Risk is inherent in the business world, and the integration community is no different – especially for larger projects. That’s why it’s critical that integrators make sure project contracts are as favorable to them as possible.
However, there are some common mistakes integrators make when drawing up these contracts, according to a panel of lawyers at Pivot to Profit.
The session, called “Big Projects, Good Paper,” dove into the legal tools integrators have at their disposal to get the most out of their projects and protect themselves as they do business. It comes after an Aug. 31 NSCA blog post of the same name about how to de-risk project contracts.

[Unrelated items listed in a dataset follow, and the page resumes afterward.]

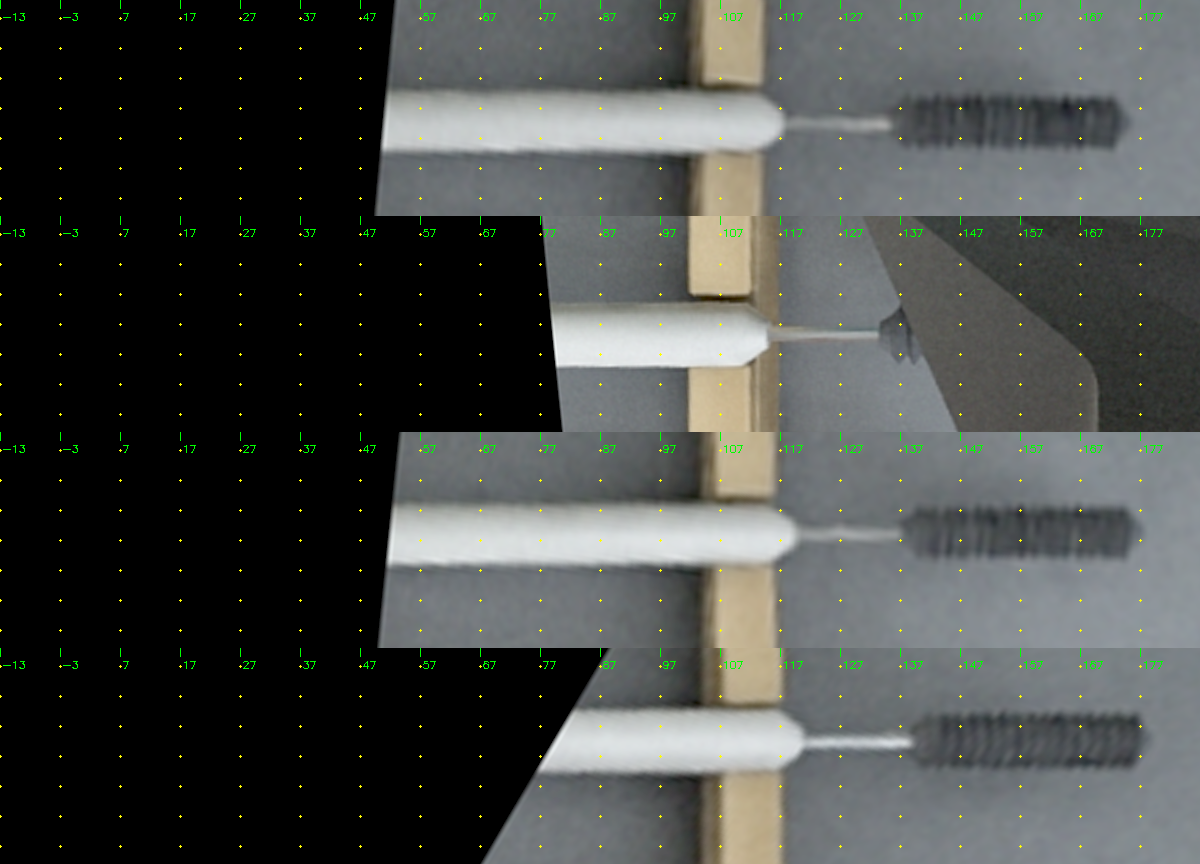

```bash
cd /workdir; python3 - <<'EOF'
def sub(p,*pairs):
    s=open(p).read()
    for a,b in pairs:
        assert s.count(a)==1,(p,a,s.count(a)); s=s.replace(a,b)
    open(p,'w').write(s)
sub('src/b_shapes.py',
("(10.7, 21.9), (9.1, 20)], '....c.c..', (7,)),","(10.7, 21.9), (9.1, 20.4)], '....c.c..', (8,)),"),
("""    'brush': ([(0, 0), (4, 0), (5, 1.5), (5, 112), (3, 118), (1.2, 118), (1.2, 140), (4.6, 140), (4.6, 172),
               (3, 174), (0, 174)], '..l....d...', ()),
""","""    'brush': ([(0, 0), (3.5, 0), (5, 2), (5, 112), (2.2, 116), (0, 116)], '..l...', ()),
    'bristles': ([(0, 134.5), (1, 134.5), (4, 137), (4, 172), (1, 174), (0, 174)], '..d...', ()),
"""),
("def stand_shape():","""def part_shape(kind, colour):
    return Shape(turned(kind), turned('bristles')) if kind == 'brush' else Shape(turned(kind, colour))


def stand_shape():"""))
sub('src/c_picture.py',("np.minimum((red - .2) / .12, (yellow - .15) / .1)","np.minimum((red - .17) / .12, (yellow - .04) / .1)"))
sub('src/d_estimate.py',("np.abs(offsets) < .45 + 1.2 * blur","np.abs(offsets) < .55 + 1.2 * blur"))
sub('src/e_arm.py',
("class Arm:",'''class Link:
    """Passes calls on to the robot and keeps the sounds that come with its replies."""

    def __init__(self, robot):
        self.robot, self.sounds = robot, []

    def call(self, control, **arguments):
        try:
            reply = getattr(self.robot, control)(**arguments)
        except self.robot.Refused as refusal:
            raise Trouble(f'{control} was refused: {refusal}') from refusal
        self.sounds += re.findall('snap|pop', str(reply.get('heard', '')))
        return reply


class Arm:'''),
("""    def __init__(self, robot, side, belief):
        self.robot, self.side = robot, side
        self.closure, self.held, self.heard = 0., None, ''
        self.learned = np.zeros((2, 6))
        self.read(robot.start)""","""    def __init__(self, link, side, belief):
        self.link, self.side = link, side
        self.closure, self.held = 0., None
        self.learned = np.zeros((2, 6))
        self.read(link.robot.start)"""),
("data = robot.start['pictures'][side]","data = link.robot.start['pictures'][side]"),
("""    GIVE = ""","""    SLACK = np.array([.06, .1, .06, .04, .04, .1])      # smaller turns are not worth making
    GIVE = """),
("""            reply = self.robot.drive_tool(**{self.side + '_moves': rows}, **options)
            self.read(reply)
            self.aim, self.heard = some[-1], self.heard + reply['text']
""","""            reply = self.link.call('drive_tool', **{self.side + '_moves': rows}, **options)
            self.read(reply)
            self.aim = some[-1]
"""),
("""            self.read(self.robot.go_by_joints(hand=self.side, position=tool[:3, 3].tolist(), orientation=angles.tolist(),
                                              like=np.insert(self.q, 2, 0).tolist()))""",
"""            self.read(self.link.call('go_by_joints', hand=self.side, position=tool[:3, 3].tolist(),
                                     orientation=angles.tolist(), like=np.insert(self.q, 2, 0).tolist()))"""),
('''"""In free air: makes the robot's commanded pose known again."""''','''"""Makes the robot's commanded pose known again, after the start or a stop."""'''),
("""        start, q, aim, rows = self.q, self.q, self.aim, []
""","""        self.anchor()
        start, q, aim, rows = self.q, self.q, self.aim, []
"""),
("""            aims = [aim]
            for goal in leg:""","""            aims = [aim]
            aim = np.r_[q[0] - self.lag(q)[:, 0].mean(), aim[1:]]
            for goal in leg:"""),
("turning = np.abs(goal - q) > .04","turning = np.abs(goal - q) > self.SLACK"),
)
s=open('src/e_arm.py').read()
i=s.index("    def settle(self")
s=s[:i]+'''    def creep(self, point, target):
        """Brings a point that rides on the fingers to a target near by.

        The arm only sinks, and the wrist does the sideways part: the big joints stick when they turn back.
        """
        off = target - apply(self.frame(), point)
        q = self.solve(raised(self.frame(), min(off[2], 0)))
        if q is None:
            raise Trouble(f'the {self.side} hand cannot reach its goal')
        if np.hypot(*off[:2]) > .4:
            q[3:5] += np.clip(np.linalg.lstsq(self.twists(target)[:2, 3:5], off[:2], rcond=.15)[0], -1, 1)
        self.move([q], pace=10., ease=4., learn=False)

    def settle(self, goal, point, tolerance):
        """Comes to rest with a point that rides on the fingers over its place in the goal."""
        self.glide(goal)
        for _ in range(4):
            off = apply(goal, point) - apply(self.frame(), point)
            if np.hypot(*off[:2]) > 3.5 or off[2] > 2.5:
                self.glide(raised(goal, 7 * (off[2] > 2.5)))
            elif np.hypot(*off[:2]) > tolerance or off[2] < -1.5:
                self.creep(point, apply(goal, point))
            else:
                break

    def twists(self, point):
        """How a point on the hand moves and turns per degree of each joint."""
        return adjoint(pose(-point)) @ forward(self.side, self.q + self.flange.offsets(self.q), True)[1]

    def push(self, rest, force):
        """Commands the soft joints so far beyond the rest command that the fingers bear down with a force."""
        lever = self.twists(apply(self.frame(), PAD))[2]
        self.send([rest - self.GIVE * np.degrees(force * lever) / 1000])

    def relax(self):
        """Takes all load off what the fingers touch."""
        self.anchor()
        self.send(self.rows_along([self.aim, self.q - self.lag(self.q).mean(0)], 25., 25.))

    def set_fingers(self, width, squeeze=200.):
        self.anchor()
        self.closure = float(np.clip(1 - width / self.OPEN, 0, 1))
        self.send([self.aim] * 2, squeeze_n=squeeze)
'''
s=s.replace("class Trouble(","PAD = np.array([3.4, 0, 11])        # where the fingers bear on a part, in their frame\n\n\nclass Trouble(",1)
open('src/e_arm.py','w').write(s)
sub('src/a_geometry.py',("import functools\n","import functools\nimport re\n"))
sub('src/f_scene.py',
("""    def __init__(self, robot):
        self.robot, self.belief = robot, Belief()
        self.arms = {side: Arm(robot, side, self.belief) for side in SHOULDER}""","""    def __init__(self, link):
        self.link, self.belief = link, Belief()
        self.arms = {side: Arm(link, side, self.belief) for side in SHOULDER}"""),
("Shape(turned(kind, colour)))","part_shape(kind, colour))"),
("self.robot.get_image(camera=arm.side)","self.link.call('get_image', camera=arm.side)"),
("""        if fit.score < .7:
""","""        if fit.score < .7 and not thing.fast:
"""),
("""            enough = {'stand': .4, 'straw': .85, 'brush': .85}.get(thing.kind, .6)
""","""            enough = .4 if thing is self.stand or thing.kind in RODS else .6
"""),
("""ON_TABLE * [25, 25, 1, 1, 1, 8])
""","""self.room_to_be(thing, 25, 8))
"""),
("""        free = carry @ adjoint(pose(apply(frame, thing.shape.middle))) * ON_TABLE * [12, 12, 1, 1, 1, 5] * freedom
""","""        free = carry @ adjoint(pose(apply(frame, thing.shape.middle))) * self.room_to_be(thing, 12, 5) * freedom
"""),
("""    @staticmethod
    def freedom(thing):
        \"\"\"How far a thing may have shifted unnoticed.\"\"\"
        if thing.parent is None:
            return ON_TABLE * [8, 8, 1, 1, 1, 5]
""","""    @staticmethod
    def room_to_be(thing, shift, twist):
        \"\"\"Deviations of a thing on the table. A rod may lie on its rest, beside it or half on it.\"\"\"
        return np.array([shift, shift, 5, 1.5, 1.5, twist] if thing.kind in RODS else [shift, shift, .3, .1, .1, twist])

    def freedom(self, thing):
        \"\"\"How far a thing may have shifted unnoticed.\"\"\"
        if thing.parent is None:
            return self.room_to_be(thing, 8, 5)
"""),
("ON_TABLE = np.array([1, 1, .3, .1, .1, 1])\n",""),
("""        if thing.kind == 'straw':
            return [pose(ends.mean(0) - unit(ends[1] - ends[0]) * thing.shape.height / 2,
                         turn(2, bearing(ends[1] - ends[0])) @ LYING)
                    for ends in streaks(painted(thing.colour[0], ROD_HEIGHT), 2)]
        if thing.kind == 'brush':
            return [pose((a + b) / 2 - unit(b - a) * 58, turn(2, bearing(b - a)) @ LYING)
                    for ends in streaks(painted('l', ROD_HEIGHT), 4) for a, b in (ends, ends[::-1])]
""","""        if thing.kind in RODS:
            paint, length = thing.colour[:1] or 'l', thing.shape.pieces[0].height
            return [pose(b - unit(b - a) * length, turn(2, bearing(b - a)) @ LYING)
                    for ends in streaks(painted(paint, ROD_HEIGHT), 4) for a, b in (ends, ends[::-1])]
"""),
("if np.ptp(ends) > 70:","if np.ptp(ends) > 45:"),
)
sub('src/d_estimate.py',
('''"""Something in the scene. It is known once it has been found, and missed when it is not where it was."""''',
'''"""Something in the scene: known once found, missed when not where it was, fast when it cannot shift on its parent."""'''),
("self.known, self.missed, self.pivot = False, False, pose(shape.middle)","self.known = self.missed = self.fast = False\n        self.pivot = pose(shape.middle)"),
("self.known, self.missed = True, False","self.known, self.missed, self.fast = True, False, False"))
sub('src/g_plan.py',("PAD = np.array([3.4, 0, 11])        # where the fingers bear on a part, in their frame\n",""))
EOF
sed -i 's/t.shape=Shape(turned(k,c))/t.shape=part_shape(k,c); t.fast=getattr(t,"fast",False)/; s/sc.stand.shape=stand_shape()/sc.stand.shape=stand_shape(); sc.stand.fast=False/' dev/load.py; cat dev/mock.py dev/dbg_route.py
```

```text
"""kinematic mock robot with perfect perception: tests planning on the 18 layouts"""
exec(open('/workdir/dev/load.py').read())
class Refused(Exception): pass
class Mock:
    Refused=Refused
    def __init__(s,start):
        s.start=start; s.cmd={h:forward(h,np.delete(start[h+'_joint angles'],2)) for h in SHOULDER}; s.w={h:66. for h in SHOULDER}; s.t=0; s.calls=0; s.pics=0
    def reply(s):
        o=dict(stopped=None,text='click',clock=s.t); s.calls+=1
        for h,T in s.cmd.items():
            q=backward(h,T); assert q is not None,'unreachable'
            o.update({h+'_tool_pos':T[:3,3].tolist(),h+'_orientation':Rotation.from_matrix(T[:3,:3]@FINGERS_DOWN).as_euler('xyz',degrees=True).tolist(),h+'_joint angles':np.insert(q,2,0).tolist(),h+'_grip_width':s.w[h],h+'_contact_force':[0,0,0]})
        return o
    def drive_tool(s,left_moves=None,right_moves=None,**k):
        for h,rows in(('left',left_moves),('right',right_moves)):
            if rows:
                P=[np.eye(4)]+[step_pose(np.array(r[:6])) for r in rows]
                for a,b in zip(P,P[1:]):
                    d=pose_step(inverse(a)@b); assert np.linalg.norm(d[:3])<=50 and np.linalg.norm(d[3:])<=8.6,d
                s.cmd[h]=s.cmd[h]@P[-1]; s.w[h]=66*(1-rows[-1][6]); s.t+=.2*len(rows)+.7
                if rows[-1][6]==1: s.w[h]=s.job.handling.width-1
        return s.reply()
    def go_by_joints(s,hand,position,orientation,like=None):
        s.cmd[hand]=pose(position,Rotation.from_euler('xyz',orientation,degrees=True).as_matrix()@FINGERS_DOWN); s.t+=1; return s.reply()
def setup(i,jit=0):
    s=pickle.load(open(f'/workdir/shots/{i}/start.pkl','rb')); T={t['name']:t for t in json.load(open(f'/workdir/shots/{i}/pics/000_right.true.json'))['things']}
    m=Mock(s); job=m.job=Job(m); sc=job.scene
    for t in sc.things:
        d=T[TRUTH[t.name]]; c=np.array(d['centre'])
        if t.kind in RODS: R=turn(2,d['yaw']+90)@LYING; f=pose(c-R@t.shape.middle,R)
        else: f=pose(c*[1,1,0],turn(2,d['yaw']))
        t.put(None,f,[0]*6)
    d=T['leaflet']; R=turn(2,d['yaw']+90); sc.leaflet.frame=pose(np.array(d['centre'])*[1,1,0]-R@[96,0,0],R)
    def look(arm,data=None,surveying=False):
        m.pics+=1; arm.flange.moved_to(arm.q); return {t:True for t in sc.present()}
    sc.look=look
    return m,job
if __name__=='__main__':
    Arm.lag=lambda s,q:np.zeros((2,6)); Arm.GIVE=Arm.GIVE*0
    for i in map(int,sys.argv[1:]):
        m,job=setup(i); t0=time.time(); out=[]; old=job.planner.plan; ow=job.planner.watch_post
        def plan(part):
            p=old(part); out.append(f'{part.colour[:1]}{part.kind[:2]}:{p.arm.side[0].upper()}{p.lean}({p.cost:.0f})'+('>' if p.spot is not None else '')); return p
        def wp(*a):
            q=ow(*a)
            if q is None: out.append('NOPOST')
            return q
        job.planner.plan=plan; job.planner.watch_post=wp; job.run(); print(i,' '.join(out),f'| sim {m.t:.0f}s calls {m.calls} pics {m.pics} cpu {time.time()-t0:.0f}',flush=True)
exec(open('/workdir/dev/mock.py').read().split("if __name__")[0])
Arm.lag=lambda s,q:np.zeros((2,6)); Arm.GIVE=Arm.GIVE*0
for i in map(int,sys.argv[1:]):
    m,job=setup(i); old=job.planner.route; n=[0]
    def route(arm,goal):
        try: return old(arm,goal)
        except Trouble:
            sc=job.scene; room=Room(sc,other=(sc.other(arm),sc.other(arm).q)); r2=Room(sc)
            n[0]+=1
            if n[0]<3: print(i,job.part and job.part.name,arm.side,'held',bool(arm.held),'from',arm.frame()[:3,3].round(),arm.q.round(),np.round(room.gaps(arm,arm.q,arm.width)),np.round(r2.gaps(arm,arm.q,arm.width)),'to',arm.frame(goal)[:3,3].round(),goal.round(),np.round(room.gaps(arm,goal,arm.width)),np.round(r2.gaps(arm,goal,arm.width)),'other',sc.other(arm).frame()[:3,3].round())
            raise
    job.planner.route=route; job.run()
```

Chuck Wilson, NSCA CEO, touched on some of the points in the blog during the session, including considerations around scheduling, supply chain issues (stop us if you’ve heard about this lately), labor resources and the importance of determining prevailing wage.
How to de-risk your contracts
However, we learned about additional de-risking measures from Lauren Mastro, vice president of legal at AVI-SPL. Those measures include additional language to ensure integrators are paid for the work done if a contract is terminated.
Contracts generally include such language that protects the integrator’s payment for work done in the event of a termination, but there may be other costs that aren’t included, Mastro says.
“But what about all those other costs: restocking fees incurred from manufacturers, your demobilization costs and return shipping costs?” Mastro says. “These kinds of things are all additional costs that we may incur as a result of a termination.”
Mastro also called attention to indemnification clauses, which have a tendency to place more risk on the integrator rather than the general contractor. In large part, those contracts don’t include language about whose acts or omissions were responsible for the incident.
“What we want to say is, ‘Contractor/integrator will indemnify the owner GC from claims to the extent caused by the contractor integrators,” Mastro says.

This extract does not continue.